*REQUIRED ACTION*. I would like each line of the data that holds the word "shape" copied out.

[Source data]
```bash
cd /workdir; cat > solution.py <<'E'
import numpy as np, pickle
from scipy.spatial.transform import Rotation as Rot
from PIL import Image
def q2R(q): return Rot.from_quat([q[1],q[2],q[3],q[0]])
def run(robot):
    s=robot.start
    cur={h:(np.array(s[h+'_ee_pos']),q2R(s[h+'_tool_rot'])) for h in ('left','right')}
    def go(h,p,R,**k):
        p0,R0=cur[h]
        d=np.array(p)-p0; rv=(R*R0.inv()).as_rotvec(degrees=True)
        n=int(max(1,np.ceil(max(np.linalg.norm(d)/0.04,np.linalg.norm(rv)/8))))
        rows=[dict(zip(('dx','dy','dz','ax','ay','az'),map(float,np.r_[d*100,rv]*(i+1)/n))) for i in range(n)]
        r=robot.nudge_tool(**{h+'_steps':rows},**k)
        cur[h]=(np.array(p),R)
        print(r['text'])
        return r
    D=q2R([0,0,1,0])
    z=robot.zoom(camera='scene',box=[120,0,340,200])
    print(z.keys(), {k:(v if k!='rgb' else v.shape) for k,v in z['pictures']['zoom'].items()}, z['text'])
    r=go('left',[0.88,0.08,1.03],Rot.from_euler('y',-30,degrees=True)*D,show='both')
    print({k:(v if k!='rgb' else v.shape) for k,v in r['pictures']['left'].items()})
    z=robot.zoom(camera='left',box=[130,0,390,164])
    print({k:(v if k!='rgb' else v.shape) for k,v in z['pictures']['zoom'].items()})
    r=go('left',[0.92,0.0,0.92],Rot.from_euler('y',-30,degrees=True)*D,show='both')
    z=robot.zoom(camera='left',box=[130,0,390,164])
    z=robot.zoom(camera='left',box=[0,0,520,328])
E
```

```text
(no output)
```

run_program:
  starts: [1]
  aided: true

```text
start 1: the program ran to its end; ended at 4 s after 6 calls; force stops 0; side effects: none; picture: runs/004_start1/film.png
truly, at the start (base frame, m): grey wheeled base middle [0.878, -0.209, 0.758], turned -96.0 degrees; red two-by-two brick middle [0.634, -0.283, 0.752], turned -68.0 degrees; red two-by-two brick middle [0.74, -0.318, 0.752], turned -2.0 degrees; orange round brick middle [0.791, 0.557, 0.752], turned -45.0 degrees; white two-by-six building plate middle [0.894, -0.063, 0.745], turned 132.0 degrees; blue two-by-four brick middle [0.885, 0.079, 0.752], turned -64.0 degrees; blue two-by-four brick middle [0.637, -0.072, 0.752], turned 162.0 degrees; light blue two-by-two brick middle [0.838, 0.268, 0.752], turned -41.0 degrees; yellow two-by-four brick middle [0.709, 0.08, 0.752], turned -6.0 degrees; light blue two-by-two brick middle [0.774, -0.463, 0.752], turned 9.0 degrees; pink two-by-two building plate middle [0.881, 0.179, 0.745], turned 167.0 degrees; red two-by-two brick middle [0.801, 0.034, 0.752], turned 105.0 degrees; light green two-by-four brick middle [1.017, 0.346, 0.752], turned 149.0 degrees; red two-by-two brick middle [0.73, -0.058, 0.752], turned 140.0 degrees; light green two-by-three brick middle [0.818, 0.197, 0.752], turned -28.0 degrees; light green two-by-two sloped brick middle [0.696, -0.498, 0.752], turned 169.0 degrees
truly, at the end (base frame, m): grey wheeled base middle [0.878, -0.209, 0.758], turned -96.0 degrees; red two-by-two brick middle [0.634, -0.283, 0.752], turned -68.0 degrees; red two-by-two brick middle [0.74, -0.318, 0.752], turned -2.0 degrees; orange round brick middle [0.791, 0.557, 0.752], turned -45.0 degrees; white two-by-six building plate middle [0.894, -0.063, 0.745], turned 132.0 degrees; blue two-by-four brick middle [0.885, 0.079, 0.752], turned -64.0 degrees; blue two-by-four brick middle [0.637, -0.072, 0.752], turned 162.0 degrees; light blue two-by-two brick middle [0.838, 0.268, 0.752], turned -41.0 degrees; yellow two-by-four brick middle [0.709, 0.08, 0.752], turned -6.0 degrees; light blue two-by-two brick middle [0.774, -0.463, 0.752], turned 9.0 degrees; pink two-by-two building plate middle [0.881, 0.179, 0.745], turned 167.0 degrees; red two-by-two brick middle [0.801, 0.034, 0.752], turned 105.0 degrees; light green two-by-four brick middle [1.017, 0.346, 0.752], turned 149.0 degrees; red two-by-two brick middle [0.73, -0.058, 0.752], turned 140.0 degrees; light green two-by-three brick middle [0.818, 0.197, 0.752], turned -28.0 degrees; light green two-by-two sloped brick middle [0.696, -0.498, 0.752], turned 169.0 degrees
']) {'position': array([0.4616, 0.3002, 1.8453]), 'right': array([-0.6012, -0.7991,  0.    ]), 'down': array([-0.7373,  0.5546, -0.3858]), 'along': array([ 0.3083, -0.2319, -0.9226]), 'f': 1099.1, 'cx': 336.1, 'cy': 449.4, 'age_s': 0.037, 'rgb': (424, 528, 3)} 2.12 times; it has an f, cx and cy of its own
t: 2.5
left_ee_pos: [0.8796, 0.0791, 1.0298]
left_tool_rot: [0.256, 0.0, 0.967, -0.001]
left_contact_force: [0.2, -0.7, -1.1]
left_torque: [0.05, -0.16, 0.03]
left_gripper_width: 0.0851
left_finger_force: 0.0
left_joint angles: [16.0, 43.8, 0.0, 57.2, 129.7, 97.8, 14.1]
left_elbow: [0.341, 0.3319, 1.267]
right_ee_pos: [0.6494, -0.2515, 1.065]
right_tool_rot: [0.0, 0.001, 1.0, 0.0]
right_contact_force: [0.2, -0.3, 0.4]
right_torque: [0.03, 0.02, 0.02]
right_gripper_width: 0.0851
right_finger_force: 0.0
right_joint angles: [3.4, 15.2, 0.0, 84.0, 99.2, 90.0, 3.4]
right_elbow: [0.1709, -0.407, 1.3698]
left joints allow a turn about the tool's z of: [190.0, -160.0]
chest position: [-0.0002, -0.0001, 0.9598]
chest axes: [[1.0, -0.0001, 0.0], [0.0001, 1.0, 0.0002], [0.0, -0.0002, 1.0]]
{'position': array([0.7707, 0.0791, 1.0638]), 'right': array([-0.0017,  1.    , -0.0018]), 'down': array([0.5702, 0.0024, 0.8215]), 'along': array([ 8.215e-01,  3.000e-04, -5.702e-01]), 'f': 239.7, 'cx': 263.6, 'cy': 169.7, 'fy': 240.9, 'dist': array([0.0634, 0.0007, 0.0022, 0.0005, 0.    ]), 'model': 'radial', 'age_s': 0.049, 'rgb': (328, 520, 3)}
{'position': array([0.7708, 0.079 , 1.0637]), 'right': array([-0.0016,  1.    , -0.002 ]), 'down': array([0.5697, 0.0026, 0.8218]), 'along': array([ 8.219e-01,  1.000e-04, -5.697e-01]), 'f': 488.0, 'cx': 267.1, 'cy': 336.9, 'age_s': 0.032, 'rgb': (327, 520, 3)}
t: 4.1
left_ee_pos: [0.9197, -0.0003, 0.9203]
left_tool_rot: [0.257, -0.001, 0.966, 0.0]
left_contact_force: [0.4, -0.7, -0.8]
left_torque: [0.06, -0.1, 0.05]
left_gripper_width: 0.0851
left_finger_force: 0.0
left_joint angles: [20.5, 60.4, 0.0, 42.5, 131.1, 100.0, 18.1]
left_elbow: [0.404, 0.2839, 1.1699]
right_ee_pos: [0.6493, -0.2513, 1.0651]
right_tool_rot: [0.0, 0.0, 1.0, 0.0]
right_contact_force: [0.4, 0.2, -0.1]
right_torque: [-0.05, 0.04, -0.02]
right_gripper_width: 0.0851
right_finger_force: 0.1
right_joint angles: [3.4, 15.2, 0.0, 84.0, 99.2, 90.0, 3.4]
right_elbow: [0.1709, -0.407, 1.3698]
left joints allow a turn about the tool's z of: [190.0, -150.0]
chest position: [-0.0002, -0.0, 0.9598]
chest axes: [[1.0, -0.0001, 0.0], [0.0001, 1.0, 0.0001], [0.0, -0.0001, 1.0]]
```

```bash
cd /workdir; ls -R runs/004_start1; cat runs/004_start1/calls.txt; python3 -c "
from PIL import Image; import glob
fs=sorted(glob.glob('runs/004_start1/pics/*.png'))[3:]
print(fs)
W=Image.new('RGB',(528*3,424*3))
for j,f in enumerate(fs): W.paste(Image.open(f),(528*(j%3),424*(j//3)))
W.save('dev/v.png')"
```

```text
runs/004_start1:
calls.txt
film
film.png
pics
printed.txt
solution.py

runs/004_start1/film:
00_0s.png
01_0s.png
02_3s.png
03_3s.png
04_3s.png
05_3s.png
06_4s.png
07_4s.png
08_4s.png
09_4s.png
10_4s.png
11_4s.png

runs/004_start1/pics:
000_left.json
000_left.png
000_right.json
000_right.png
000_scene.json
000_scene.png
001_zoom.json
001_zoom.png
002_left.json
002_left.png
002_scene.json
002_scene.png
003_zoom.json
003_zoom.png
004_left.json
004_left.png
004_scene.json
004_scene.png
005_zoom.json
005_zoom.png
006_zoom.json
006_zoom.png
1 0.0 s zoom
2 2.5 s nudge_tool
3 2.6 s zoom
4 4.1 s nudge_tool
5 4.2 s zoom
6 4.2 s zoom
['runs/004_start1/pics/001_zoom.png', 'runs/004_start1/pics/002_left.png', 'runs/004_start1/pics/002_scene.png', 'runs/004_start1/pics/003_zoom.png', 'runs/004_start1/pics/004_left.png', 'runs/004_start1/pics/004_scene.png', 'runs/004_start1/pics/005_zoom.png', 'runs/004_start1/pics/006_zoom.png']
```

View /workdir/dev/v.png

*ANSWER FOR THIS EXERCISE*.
    print(z.keys(), {k:(v if k!='rgb' else v.shape) for k,v in z['pictures']['zoom'].items()}, z['text'])
    print({k:(v if k!='rgb' else v.shape) for k,v in r['pictures']['left'].items()})
    print({k:(v if k!='rgb' else v.shape) for k,v in z['pictures']['zoom'].items()})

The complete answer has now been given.